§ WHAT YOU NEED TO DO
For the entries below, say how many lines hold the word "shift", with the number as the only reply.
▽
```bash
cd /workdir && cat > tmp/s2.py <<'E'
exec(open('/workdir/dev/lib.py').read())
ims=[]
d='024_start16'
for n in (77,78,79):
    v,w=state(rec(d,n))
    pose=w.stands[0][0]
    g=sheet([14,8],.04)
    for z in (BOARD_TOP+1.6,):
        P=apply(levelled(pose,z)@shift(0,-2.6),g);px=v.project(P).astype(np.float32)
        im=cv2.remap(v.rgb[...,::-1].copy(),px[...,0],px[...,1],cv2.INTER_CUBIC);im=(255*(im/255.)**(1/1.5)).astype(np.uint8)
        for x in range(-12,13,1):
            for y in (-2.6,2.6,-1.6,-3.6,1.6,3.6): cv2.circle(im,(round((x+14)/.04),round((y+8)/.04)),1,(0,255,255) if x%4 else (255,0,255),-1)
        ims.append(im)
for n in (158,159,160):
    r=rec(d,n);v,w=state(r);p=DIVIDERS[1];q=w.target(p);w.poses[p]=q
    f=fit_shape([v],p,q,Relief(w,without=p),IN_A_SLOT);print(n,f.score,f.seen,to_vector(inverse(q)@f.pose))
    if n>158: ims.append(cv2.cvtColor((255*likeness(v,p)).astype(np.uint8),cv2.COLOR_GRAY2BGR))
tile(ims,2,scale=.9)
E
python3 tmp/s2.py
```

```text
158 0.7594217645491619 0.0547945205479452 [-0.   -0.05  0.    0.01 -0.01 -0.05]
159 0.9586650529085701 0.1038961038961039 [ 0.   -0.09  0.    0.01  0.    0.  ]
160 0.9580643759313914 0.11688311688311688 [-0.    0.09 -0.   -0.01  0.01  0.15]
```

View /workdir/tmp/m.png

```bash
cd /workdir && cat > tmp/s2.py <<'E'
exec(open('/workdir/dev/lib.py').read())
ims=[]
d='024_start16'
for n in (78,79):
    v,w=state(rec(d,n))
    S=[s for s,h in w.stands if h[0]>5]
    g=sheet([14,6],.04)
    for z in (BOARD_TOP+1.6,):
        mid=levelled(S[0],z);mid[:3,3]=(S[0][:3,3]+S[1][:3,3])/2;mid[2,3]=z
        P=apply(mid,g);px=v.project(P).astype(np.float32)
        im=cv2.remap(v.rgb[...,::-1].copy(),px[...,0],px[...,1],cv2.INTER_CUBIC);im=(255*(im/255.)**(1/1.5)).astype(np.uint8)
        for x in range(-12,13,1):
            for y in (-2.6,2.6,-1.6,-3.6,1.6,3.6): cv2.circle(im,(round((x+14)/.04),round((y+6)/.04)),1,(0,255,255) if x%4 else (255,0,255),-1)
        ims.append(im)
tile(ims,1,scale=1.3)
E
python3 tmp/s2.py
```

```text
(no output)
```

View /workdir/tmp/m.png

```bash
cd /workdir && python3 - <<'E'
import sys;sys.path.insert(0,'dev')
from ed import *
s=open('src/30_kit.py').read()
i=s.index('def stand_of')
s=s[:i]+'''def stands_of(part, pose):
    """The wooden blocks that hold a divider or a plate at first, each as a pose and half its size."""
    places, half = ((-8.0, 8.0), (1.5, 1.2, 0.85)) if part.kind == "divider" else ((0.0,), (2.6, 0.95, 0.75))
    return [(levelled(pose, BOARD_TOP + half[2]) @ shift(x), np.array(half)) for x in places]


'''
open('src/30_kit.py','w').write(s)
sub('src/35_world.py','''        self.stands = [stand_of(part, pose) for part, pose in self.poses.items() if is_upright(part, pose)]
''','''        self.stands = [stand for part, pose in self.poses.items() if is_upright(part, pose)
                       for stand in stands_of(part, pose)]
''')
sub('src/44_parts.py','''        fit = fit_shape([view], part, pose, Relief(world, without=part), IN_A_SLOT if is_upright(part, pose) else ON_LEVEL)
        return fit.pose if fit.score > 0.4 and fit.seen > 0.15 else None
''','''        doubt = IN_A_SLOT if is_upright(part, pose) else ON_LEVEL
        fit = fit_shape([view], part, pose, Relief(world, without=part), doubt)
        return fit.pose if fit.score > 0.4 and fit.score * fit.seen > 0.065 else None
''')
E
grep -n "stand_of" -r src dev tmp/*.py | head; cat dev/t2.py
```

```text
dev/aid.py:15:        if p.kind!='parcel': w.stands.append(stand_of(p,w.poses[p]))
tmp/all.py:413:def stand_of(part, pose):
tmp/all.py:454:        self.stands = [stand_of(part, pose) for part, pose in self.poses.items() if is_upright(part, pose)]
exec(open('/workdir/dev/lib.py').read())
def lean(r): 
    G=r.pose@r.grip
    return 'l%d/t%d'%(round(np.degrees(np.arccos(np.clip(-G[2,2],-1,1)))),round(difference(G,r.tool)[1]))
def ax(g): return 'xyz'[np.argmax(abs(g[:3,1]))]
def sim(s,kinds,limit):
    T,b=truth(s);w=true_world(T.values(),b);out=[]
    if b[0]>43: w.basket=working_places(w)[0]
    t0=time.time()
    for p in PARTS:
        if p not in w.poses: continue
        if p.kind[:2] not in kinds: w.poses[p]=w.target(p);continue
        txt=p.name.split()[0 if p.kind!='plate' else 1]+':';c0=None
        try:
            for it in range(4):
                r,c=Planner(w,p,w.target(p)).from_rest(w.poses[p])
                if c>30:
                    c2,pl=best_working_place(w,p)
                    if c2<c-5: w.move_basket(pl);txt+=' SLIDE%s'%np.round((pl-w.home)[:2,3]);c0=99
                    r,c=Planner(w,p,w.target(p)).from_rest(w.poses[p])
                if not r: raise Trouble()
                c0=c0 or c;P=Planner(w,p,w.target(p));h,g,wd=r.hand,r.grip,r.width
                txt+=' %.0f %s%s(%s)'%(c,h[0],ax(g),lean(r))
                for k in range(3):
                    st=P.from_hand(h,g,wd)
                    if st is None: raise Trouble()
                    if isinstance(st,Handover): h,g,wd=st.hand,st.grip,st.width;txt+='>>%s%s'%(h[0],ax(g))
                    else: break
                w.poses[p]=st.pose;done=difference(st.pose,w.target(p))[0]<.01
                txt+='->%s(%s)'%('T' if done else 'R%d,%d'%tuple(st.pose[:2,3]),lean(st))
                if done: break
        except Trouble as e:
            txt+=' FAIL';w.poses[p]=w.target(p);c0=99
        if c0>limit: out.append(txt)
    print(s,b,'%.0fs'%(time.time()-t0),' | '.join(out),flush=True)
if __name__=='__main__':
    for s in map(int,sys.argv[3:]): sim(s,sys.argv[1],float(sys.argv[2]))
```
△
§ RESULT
2